Another common rebuttal was that the complaint had to prove that local planning leads to unjust and unreasonable rates on specific projects, but the groups argued it was aimed at local planning practices and that Section 206 of the Federal Power Act can address broad industry practices.

“Critically, acceptance of respondents’ arguments would also mean that FERC, under a rulemaking pursuant to Section 206, wouldn’t be able to dictate nationwide standards, like in Orders Nos. 890, 1000 [and] 1920,” they said.

Opponents also argued that the complaint was a collateral attack on Order 1920, or even earlier transmission planning rules, but the groups said they had put new evidence in front of FERC that it did not have during the proceedings that led to its most recent transmission planning rule.

“The new evidence and changed circumstances consist of new analytical reports and evidence of both individual projects and cumulative regional transmission plans and portfolios across every planning region over several years,” they said.

Other Parties Defend the Complaint

American Municipal Power also filed an answer April 24, arguing FERC should grant the complaint despite a request from PJM and its transmission owners to dismiss it.

The complaint made the case that spending on local projects in PJM has become unjust and unreasonable and should be dealt with in a subsequent show-cause proceeding, AMP said.

Transmission rates in PJM are up 237% from 2011, mainly from local projects with limited oversight, AMP said.

“Forcing local transmission customers to bear the cost of projects that should have been supplanted by more cost-effective regional projects could unduly discriminate against those local customers by unfairly shifting the cost of transmission projects in a manner inconsistent with cost-causation principles,” AMP said. “The harmful effect of these failures would only multiply going forward, as PJM’s load is expected to grow by 70 GW or more in the foreseeable future.”

The Maine Public Utilities Commission similarly rebutted claims about local planning in New England. It said FERC should open another Section 206 show-cause proceeding so it can address the issues around local planning and its lack of oversight in New England.

Projects above $5 million are presented to ISO-NE’s Planning Advisory Committee, but the process has proven inadequate, and the TOs retain all control over asset-condition projects in the region.
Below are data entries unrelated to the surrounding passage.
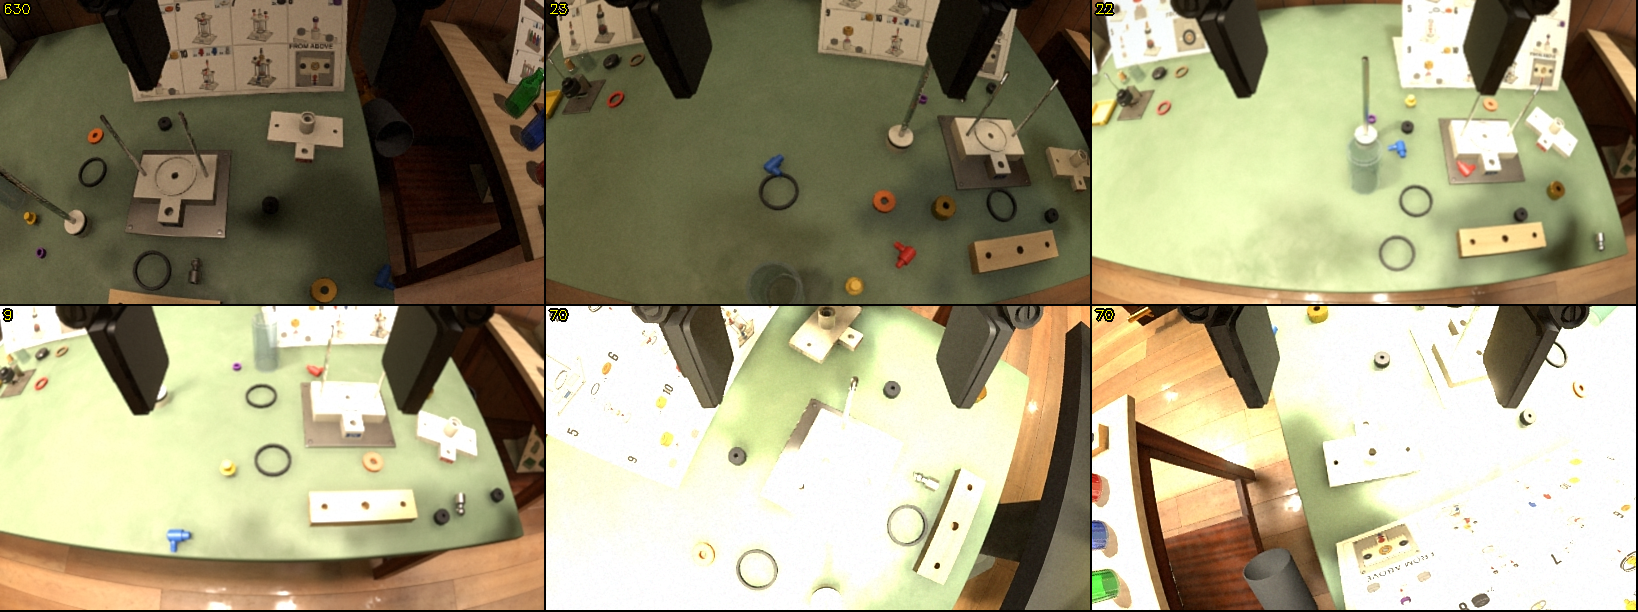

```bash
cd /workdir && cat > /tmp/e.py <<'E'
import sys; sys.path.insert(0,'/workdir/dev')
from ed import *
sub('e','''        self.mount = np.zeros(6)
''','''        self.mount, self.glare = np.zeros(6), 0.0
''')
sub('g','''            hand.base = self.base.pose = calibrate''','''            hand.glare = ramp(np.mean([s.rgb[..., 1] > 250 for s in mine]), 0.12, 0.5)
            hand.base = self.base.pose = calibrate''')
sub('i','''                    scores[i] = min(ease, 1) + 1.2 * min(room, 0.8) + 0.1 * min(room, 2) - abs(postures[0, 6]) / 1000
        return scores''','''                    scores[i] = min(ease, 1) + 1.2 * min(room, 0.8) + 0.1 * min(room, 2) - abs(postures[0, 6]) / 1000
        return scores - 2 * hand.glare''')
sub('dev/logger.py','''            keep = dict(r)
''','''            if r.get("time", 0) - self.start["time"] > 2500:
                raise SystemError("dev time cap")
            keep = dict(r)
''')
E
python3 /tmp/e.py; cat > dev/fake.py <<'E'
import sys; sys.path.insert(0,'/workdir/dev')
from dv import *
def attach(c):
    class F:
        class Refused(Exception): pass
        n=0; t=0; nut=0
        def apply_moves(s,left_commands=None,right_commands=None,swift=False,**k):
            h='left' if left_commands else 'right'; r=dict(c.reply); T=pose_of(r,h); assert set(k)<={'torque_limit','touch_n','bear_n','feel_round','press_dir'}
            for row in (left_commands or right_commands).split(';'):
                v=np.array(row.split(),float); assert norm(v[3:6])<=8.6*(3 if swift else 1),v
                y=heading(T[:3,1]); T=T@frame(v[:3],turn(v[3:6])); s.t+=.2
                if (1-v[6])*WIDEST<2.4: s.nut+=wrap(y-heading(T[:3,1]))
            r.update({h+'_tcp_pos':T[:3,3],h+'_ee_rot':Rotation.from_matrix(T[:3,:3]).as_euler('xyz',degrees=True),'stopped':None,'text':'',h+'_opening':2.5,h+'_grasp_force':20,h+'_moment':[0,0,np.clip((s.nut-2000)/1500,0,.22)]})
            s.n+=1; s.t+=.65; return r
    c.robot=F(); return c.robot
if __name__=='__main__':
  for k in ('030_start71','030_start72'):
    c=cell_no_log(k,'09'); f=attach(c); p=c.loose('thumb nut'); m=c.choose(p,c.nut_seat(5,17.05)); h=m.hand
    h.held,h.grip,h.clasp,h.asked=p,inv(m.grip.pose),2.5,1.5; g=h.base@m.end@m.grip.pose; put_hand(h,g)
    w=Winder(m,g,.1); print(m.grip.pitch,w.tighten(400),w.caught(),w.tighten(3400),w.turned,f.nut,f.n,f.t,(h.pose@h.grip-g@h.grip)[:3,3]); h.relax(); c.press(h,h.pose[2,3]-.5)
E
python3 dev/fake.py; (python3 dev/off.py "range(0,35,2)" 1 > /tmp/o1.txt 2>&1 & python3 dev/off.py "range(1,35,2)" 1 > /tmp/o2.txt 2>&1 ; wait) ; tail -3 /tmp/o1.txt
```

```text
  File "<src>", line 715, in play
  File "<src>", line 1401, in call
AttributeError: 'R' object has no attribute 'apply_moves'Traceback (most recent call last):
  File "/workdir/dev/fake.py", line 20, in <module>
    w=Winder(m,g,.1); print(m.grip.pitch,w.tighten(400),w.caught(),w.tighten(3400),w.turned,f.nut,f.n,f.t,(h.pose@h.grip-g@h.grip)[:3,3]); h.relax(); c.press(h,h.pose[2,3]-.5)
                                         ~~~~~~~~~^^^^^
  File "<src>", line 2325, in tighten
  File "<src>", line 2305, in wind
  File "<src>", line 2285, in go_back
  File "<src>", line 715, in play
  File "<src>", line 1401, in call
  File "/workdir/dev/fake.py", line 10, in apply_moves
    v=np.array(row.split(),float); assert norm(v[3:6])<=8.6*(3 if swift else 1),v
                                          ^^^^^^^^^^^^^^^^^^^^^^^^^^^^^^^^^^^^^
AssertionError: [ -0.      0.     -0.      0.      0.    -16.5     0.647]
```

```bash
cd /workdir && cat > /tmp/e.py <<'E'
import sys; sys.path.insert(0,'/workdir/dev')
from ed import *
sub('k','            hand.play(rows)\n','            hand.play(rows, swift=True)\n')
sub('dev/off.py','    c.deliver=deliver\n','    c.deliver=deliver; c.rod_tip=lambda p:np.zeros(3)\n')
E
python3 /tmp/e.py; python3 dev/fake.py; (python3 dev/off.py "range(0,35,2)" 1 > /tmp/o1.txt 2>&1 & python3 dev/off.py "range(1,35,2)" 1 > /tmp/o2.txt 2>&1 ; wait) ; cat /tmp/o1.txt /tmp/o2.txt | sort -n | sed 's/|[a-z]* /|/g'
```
The PUC “completely agrees that the ISO-NE tariff and related documents do not provide ISO-NE with a role in local transmission planning sufficient to effectuate all of the remedies sought by complainants, but [it] submits that a Section 206 investigation will allow parties to build a record upon which remedies consistent with Order No. 890 and FERC precedent may be developed specifically for the New England region,” it said.